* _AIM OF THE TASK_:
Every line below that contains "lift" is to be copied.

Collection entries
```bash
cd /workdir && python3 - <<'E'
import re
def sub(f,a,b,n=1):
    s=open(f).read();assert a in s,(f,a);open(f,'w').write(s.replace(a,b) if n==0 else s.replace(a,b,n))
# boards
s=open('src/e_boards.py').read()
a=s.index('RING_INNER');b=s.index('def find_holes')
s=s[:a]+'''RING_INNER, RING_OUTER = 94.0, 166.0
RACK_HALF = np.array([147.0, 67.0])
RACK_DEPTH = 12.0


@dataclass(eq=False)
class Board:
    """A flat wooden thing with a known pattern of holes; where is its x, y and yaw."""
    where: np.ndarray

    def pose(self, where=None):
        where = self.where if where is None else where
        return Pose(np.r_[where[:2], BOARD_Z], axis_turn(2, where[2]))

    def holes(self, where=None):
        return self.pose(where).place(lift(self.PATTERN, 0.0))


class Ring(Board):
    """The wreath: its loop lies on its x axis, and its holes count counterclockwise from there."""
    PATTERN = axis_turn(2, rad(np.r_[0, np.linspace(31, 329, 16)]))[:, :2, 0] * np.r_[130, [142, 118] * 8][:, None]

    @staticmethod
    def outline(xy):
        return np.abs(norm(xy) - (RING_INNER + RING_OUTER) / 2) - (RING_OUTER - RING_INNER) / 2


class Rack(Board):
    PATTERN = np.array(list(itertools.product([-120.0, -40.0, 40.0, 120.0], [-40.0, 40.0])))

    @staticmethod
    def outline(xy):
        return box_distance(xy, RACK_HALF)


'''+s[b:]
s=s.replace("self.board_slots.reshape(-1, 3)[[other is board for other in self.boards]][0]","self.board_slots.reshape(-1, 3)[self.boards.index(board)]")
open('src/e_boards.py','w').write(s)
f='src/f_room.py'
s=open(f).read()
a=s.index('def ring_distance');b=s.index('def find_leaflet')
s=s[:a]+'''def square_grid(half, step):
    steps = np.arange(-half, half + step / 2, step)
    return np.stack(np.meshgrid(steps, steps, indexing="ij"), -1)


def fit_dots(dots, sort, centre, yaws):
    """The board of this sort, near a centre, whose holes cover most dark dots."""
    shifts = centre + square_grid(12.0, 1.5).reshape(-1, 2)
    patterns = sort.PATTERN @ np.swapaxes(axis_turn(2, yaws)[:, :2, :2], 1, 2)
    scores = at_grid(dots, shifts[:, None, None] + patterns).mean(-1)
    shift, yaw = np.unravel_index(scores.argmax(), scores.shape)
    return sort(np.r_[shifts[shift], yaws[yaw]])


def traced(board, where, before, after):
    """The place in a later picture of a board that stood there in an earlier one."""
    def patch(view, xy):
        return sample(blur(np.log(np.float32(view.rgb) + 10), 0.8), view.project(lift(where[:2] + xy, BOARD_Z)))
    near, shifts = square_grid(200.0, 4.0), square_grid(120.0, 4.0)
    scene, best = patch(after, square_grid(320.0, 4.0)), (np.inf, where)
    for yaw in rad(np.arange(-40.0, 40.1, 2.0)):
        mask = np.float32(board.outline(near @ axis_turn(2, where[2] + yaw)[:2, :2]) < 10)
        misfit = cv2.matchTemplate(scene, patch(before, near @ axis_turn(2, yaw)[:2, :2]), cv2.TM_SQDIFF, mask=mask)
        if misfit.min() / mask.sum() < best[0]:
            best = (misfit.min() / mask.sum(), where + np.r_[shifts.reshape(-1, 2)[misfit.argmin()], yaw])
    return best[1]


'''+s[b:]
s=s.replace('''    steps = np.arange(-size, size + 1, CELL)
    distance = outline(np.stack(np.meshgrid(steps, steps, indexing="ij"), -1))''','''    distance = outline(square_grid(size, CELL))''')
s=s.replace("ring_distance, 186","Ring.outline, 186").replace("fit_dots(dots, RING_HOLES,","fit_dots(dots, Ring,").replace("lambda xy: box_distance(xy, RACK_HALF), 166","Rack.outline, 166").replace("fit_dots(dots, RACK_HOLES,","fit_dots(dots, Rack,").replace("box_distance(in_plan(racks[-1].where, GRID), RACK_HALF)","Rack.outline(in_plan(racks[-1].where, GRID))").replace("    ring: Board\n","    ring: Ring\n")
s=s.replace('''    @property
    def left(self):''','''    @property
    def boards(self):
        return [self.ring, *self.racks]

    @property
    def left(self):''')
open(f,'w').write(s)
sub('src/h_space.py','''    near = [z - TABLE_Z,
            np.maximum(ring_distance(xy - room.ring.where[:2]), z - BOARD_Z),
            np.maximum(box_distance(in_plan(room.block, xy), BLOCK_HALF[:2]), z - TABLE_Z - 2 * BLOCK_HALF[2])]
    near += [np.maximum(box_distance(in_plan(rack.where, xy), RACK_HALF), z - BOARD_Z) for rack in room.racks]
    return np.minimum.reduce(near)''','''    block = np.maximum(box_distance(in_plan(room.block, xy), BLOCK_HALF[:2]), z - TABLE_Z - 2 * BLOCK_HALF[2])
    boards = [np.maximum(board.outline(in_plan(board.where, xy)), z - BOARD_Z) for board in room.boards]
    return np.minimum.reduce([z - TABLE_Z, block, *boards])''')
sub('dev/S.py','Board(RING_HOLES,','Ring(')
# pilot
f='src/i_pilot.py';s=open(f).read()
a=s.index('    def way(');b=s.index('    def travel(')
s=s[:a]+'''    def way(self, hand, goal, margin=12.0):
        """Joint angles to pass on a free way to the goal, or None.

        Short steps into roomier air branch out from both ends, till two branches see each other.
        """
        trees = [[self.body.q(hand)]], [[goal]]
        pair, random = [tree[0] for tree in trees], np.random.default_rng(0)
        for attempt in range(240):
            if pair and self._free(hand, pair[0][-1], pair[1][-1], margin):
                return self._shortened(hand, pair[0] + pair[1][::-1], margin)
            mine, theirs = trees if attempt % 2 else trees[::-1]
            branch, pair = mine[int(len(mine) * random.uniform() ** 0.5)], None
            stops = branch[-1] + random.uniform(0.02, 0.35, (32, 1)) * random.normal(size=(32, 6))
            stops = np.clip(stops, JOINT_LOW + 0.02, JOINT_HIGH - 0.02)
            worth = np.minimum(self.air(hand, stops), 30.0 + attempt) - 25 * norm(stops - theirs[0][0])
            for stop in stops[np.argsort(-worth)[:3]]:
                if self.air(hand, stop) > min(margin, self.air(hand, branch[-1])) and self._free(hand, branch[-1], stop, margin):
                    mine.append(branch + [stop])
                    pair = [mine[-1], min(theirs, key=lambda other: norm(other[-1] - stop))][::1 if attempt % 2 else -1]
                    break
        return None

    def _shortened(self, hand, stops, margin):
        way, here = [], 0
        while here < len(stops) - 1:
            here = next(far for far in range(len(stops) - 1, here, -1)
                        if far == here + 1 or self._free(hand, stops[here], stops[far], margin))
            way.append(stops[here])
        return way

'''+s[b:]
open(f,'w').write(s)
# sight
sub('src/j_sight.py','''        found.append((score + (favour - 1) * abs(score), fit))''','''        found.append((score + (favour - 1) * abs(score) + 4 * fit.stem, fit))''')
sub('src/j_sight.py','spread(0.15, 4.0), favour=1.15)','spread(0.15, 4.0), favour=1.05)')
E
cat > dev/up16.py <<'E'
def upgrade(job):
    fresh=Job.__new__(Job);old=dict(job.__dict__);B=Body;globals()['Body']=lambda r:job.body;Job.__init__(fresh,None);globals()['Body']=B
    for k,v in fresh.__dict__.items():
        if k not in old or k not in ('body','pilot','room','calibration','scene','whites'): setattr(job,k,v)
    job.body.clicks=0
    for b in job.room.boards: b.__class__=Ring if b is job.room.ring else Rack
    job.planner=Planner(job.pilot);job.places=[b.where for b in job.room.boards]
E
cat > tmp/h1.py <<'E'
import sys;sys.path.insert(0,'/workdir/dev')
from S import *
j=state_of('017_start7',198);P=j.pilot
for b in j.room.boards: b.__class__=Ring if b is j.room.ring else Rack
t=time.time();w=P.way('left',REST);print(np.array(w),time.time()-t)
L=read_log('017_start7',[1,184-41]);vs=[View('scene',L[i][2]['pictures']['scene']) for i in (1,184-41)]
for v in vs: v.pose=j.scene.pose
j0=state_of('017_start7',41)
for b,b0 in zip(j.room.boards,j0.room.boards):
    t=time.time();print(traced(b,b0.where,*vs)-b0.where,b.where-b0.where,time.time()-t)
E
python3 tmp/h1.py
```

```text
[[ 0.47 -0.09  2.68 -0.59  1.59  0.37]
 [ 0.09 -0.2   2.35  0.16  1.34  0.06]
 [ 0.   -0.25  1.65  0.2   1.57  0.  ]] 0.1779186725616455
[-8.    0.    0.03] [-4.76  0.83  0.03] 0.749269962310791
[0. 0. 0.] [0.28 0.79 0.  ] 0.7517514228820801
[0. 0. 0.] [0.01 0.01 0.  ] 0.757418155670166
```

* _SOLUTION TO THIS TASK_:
        return self.pose(where).place(lift(self.PATTERN, 0.0))
        return sample(blur(np.log(np.float32(view.rgb) + 10), 0.8), view.project(lift(where[:2] + xy, BOARD_Z)))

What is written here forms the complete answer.